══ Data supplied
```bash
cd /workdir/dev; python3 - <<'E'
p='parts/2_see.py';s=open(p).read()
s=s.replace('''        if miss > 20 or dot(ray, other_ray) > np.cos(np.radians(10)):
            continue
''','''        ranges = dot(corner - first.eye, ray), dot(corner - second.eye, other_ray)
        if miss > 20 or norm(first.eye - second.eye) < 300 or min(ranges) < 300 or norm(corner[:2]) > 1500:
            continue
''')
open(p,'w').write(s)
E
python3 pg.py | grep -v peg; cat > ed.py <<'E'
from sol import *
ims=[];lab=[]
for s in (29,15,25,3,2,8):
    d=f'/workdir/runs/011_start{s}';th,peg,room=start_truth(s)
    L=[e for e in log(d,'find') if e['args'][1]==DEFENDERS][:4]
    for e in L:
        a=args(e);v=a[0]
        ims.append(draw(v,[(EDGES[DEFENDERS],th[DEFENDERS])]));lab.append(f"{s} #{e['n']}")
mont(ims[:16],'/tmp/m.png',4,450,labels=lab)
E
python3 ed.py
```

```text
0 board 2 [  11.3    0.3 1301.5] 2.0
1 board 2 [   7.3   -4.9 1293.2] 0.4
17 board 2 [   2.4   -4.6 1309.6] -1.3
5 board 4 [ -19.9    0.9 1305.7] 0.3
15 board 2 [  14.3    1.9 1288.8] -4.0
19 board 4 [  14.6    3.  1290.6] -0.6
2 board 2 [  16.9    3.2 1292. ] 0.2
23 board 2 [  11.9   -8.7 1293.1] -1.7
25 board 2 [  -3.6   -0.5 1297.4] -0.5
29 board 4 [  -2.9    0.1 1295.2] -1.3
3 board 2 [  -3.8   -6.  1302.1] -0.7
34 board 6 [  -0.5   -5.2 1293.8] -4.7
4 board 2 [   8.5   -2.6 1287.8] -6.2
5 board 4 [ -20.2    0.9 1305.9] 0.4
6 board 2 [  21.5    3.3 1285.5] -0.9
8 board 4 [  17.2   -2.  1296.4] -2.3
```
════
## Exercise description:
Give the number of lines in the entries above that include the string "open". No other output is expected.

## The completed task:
2